XXIV. Tanha Vagga - Nafsu Keinginan
(355) Kekayaan dapat menghancurkan orang bodoh,
tetapi tidak menghancurkan mereka yang mencari `Pantai Seberang` (nibbana).
Karena nafsu keinginan mendapatkan kekayaan,
orang bodoh menghancurkan dirinya sendiri dan orang lain.
-----------------------------------------------------------------------------------------------
Suatu ketika, Raja Pasenadi dari Kosala datang untuk memberi hormat kepada Sang Buddha. Ia menjelaskan kepada Sang Buddha bahwa ia terlambat datang karena pada pagi hari itu seorang kaya telah meninggal dunia di Savatthi tanpa meninggalkan ahli waris. Hal ini menjadikannya harus mengambil alih semua kekayaan orang itu. Kekayaannya berjumlah 8 juta keping emas, belum termasuk uang perak, dan membutuhkan waktu 7 hari untuk mengangkutnya ke gudang harta Raja. Kemudian Raja menceritakan perihal orang itu, yang meskipun sangat kaya namun sangat kikir.
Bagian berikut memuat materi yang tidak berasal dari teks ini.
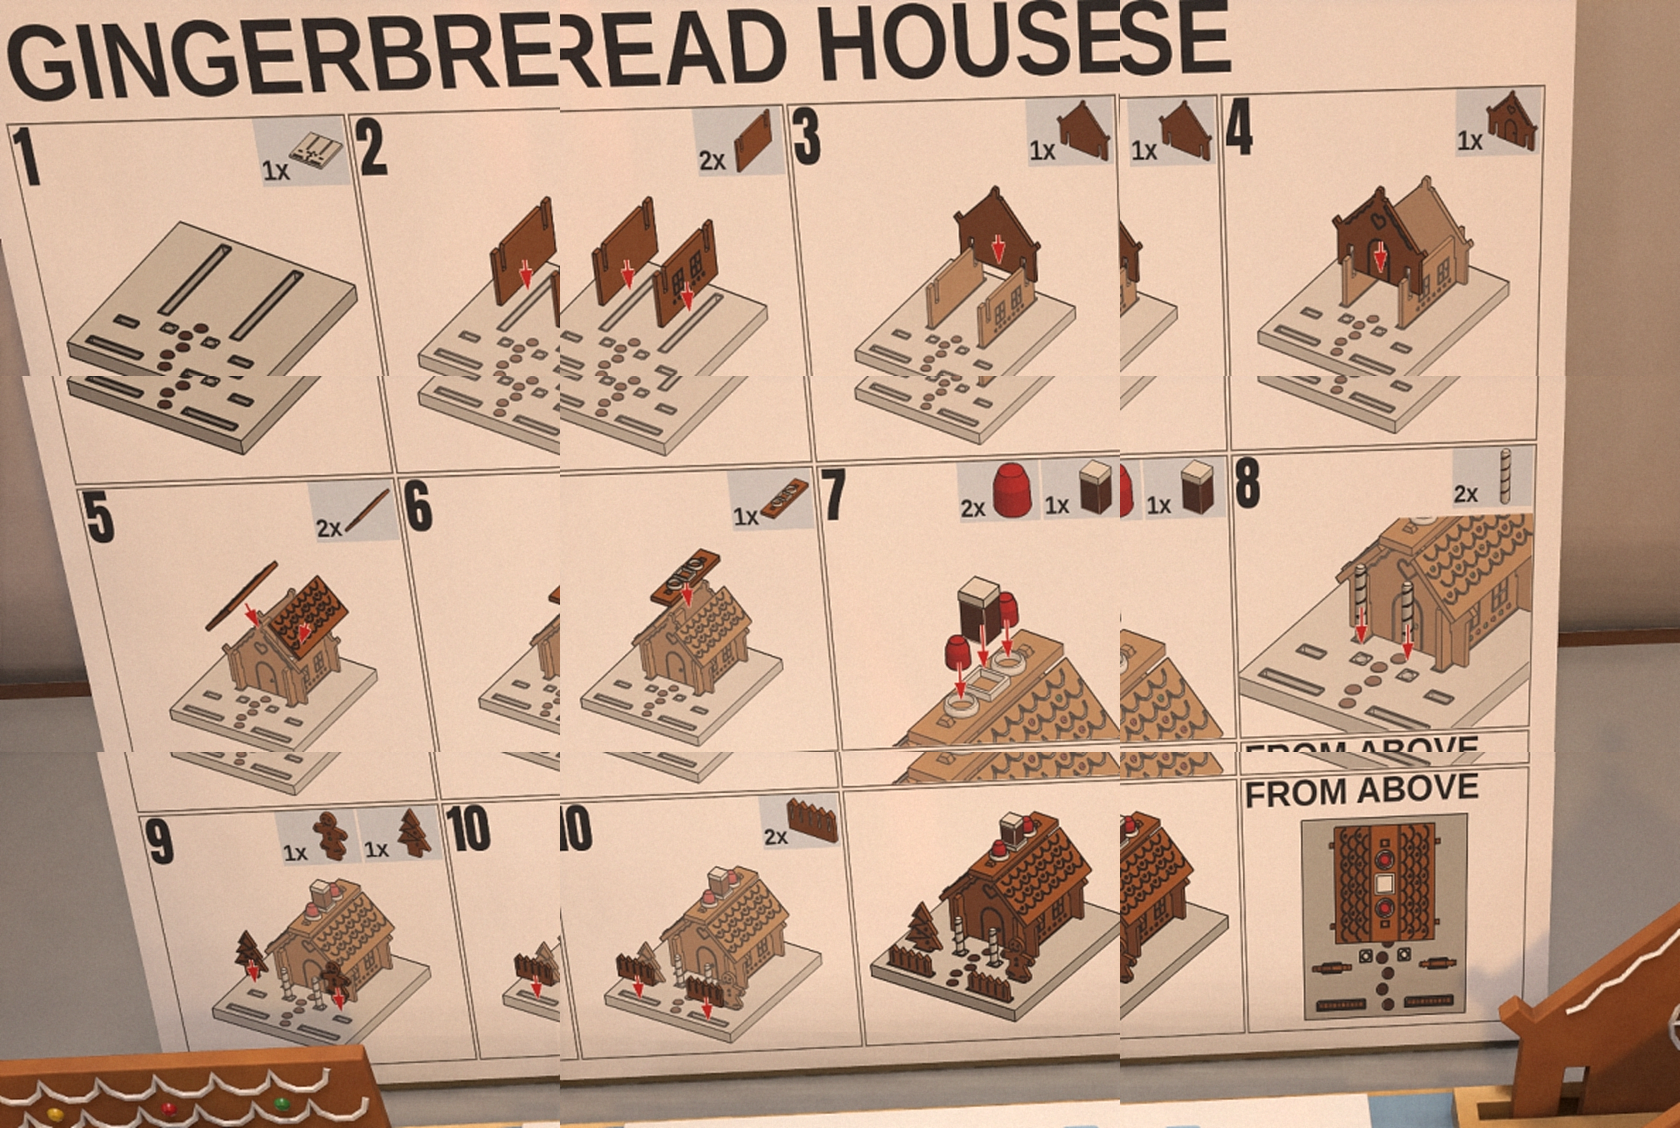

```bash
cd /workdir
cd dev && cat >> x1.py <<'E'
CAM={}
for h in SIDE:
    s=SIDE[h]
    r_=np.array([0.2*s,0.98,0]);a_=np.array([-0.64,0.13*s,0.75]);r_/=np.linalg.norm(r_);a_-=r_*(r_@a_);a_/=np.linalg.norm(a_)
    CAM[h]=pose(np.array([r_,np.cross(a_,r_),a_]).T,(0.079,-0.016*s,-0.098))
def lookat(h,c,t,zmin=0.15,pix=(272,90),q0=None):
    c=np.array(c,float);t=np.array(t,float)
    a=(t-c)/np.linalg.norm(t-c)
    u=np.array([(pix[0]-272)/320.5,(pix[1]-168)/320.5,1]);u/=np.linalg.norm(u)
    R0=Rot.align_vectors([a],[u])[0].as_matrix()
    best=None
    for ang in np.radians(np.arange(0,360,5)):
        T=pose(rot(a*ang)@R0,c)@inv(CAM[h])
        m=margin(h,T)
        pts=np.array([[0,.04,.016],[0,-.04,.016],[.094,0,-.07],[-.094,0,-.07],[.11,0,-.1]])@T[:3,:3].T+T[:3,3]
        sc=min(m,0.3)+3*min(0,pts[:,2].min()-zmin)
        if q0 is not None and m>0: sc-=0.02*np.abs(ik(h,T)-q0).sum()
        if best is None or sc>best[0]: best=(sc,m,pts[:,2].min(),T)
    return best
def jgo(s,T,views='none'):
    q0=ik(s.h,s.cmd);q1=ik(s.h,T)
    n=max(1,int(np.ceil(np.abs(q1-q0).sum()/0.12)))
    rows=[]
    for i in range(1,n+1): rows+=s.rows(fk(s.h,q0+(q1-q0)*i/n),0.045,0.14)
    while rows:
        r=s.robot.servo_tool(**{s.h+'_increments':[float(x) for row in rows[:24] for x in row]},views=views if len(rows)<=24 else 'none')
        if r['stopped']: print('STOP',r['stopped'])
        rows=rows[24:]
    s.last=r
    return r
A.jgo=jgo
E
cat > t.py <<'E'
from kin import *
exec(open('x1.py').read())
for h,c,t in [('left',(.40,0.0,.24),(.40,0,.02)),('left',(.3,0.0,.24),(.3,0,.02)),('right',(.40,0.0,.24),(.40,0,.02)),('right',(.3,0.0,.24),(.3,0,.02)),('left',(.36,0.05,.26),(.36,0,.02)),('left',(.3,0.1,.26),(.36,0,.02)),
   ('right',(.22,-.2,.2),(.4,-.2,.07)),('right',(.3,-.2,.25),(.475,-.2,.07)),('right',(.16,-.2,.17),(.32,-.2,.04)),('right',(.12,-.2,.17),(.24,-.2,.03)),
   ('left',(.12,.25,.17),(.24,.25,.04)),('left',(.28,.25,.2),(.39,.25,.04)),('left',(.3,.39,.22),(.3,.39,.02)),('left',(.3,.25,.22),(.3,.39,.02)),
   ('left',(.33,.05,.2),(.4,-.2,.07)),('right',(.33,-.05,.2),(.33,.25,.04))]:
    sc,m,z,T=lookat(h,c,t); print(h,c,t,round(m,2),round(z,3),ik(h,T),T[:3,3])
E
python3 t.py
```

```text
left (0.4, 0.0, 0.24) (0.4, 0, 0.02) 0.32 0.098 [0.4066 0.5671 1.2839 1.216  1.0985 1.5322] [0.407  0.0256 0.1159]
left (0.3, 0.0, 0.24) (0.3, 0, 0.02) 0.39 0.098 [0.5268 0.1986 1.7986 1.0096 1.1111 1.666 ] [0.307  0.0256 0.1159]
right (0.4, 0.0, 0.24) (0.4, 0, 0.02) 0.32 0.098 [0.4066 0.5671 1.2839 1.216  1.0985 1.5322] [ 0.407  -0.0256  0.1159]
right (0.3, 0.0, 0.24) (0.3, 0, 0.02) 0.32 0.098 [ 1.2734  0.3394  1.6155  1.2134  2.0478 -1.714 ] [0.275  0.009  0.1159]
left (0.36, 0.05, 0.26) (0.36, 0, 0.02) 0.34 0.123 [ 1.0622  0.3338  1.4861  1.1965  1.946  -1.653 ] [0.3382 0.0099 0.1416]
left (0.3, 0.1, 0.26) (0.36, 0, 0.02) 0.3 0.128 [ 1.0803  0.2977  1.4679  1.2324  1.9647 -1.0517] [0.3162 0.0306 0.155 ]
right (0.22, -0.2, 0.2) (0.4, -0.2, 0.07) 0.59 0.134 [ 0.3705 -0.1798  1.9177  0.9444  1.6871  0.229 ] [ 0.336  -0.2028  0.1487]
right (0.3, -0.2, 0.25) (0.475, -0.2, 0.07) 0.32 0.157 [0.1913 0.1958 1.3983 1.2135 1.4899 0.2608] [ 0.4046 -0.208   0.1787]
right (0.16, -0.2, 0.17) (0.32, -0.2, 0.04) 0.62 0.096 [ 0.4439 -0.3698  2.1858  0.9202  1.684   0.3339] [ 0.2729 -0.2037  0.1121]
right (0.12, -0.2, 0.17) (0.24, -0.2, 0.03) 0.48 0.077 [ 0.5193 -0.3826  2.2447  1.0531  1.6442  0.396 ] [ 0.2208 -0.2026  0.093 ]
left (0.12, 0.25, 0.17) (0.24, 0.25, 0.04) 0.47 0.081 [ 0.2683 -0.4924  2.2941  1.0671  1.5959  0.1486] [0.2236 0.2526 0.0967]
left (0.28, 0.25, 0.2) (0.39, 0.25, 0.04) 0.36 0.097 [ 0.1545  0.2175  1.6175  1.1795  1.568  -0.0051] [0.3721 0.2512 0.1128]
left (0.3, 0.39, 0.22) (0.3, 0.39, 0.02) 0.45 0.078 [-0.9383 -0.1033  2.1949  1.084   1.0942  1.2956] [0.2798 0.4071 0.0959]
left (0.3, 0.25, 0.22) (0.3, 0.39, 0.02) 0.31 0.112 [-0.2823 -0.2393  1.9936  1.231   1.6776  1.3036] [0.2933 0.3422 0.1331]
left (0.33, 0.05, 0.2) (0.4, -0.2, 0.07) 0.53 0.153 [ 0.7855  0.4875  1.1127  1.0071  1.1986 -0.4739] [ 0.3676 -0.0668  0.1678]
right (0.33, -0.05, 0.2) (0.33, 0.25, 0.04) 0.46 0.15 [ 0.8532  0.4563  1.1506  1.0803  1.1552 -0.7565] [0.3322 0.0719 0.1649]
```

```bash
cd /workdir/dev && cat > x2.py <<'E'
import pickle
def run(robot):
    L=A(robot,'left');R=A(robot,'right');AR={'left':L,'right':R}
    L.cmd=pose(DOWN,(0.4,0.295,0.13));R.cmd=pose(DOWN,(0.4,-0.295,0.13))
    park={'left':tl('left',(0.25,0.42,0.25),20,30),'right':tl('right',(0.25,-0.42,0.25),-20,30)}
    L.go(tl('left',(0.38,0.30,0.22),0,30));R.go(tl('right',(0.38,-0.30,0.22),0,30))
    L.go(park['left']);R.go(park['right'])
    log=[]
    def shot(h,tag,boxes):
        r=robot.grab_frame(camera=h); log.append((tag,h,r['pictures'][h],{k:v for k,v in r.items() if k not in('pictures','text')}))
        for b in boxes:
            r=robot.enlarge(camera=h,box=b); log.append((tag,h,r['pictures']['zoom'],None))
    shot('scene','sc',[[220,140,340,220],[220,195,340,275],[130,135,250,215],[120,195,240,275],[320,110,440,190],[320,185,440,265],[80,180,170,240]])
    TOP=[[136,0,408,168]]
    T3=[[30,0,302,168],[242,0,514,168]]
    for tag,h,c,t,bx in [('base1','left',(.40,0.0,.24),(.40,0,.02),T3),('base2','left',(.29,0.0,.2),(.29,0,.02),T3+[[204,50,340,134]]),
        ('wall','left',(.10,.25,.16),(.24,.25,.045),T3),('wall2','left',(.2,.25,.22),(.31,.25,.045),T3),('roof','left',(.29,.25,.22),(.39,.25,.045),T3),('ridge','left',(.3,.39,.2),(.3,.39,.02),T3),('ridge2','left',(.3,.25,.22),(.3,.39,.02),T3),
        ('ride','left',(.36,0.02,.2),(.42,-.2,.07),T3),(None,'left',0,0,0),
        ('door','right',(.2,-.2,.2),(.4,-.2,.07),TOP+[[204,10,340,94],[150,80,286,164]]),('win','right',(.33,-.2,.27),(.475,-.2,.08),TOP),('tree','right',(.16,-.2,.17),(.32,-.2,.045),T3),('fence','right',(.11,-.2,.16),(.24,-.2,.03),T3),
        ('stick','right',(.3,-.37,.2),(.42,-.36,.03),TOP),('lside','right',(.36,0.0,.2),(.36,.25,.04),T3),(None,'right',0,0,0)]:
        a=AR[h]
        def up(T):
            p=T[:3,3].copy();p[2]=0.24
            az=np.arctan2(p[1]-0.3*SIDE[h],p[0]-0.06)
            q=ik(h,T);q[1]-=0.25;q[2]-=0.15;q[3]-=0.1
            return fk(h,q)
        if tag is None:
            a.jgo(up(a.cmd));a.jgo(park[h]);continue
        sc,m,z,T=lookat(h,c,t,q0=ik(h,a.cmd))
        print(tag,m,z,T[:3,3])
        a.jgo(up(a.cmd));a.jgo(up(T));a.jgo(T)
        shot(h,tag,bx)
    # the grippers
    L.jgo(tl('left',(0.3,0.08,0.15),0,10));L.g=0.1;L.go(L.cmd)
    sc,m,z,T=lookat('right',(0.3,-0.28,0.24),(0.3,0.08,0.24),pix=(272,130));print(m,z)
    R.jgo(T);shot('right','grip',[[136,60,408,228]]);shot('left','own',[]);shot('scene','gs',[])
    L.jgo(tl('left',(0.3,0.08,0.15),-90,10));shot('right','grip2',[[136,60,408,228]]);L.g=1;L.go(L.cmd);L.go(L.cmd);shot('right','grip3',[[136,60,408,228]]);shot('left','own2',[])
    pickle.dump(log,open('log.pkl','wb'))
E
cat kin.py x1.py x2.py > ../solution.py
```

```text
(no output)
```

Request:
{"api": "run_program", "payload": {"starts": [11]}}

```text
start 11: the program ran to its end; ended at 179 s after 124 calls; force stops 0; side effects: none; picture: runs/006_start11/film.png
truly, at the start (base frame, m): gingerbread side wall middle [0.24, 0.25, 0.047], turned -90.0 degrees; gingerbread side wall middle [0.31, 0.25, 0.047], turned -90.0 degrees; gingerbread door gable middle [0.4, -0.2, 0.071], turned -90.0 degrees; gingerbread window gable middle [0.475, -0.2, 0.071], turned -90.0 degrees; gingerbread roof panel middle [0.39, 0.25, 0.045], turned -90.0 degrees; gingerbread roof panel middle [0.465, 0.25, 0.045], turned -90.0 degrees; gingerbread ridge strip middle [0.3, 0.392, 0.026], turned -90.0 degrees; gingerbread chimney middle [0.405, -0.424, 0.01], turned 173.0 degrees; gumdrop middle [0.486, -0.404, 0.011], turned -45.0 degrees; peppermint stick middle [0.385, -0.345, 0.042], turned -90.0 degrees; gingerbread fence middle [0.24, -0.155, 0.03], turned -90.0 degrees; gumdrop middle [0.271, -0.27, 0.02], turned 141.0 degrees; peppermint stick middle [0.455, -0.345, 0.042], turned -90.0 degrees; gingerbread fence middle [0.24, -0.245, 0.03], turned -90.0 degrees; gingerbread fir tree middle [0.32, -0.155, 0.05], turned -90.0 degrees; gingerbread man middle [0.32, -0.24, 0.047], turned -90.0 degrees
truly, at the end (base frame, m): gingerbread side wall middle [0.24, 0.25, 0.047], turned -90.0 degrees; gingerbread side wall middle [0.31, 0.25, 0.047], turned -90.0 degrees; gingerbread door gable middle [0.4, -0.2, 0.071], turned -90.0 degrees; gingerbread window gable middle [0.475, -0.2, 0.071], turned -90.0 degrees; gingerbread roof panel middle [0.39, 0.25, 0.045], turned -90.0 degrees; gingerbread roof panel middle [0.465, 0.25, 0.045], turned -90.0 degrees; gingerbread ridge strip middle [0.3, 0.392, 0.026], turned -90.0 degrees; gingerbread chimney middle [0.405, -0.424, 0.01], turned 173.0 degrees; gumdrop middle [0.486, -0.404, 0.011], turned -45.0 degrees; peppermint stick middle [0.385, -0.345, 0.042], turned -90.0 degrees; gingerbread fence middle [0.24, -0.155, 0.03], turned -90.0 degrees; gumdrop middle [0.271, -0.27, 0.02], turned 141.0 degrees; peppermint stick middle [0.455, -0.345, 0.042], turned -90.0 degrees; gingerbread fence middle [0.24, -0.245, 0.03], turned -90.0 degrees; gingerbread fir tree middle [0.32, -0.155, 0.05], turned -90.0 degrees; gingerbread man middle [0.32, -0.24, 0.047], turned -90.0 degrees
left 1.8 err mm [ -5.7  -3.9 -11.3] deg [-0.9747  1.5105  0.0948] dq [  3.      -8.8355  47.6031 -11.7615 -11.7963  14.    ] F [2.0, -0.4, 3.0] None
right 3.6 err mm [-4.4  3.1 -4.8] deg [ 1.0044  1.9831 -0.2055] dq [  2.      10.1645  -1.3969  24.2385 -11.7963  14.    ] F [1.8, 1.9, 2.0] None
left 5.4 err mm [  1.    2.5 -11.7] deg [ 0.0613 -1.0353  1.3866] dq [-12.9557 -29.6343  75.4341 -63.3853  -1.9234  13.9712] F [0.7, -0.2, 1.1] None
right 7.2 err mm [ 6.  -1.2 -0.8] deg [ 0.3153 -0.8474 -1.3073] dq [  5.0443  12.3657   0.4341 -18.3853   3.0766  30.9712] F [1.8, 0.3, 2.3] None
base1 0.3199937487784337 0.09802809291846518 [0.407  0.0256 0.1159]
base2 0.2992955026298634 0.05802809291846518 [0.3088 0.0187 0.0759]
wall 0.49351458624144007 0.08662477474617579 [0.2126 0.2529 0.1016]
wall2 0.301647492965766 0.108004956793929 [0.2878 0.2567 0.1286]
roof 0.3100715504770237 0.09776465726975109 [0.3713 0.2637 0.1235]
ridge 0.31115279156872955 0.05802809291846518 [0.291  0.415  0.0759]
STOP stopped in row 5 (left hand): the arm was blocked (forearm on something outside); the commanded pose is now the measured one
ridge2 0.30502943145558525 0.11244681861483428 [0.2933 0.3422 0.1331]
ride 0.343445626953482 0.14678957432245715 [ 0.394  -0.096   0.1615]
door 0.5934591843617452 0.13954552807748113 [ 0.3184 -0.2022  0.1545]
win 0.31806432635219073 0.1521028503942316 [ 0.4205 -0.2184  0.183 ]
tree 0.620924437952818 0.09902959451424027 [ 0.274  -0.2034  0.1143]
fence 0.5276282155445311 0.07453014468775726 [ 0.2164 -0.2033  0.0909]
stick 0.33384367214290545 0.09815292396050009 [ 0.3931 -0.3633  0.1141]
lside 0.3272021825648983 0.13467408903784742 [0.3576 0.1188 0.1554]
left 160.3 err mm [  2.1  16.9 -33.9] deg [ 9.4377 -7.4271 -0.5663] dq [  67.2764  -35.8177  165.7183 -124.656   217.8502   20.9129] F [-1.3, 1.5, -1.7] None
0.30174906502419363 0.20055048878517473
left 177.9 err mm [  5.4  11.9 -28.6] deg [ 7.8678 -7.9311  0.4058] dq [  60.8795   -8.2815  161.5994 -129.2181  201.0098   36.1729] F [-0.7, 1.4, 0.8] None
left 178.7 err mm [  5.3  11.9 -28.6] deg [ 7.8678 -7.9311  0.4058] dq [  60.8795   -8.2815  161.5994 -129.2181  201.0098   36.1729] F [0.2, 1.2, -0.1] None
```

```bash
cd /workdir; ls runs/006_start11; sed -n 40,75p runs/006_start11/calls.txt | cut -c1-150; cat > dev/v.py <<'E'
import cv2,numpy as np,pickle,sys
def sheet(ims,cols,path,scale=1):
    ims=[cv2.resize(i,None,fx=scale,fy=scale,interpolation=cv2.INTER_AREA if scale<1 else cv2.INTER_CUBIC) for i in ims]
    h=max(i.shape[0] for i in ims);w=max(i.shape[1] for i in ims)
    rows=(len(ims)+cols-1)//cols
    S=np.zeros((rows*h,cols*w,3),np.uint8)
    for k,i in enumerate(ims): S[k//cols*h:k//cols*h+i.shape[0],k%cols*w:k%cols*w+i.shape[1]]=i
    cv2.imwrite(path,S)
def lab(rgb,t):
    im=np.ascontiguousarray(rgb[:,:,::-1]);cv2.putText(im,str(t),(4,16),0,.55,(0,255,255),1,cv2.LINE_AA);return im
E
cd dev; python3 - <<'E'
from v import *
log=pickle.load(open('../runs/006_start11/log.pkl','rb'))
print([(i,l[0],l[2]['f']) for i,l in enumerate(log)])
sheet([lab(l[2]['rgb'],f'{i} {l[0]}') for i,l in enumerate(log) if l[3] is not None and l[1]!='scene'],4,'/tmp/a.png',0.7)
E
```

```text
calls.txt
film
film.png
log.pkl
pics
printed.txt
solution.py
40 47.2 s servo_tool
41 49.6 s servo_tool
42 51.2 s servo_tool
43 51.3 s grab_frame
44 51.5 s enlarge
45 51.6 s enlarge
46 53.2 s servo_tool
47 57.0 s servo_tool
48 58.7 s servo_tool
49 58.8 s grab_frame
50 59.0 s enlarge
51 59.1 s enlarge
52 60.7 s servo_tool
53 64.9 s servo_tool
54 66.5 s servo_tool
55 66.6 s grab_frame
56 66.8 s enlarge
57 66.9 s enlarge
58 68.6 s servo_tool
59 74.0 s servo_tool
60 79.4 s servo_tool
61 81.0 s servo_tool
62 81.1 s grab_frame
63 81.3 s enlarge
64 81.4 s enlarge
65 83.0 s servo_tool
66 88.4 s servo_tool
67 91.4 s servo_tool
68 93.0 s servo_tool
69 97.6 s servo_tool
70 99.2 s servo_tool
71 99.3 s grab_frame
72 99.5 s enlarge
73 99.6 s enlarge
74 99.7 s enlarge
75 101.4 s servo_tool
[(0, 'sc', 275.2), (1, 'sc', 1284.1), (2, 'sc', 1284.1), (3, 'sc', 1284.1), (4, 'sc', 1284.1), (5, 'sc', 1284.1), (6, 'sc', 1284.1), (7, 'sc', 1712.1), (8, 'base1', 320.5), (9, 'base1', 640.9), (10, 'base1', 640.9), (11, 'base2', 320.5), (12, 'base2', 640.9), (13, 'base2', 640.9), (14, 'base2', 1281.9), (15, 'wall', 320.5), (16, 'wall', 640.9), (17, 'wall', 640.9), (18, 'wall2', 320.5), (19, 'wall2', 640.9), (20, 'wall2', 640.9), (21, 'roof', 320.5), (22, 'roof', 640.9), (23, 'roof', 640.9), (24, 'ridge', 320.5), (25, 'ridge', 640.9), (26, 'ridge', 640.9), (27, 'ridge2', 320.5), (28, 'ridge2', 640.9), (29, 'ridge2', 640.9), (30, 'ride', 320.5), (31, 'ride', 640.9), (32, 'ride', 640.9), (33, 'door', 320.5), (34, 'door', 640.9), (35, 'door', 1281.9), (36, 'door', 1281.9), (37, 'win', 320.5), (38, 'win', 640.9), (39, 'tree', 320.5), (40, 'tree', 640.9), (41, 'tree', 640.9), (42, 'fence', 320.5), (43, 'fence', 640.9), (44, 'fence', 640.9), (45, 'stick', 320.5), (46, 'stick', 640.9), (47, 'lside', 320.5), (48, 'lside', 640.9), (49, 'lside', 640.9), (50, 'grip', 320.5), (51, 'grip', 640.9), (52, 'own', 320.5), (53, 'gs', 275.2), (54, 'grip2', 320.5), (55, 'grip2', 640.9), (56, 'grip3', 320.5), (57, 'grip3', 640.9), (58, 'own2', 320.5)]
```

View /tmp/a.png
Saat orang itu masih hidup, ia tidak pernah memberikan apapun sebagai wujud kemurahan hati. Ia menolak untuk membelanjakan uangnya bahkan untuk dirinya sendiri, dan karenanya, makan sangat hemat serta mengenakan pakaian dari kain yang kasar dan murah. Mendengar hal ini Sang Buddha menceritakan kepada raja serta para pengiringnya tentang orang itu pada saat kehidupannya yang lampau. Dalam kehidupannya itu ia juga seorang kaya.
Suatu hari ketika seorang Paccekabuddha datang dan berdiri untuk berpindapatta di depan rumahnya. Ia berkata pada istrinya untuk mempersembahkan sesuatu kepada Paccekabuddha. Istrinya berpikir sangat jarang suaminya memberi ijin untuk memberikan sesuatu pada orang lain. Maka istrinya mengisi penuh mangkok Beliau dengan makanan. Orang kaya tersebut sekali lagi bertemu dengan Paccekabuddha tersebut dalam perjalanan pulang ke rumah dan ia melihat pada mangkok makanannya. Mengetahui bahwa istrinya telah mempersembahkan makanan yang baik dalam jumlah banyak, ia berpikir, "Oh, bhikkhu ini hanya akan tidur nyenyak setelah makan enak. Akan lebih baik bila pelayan-pelayanku yang diberi makanan sebaik itu. Paling tidak, mereka akan memberiku pelayanan yang lebih baik." Dengan kata lain, ia menyesal bahwa ia telah menyuruh istrinya untuk mempersembahkan dana makanan pada Paccekabuddha.
Orang ini mempunyai seorang kakak yang juga kaya. Kakaknya hanya mempunyai satu orang anak lelaki. Karena iri hati atas kekayaan kakaknya, ia telah membunuh keponakannya yang masih muda dan karenanya ia mewarisi secara tidak sah kekayaan kakaknya setelah meninggal dunia.
Karena orang tersebut telah mempersembahkan dana makanan pada Paccekabuddha, ia menjadi orang kaya dalam kehidupannya sekarang. Karena ia menyesal telah mendanakan makanan pada Paccekabuddha maka ia tidak punya keinginan untuk membelanjakan apapun bahkan untuk dirinya sendiri. Karena ia telah membunuh keponakannya sendiri untuk mendapatkan kekayaan kakaknya, ia telah menderita dalam alam neraka (niraya) selama tujuh kali kehidupan dan tanpa anak. Perbuatan buruknya telah berakhir sehingga ia terlahir kembali ke alam manusia, tetapi di sini ia juga tidak melakukan perbuatan baik.
Raja kemudian berkata, "Bhante, meskipun ia telah hidup di sini dalam masa kehidupan seorang Buddha, ia tidak pernah mempersembahkan apapun kepada Sang Buddha maupun murid-muridNya. Sesungguhnya, ia telah kehilangan kesempatan yang sangat baik, ia sangat bodoh."
Kemudian Sang Buddha membabarkan syair berikut :
"Hananti bhogā dummedhaṃ no ce pāragavesino
bhogataṇhāya dummedho hanti aññe va attanaṃ."
Kekayaan dapat menghancurkan orang bodoh,
tetapi tidak menghancurkan mereka yang mencari `Pantai Seberang` (nibbana).
Karena nafsu keinginan mendapatkan kekayaan,
orang bodoh menghancurkan dirinya sendiri dan orang lain.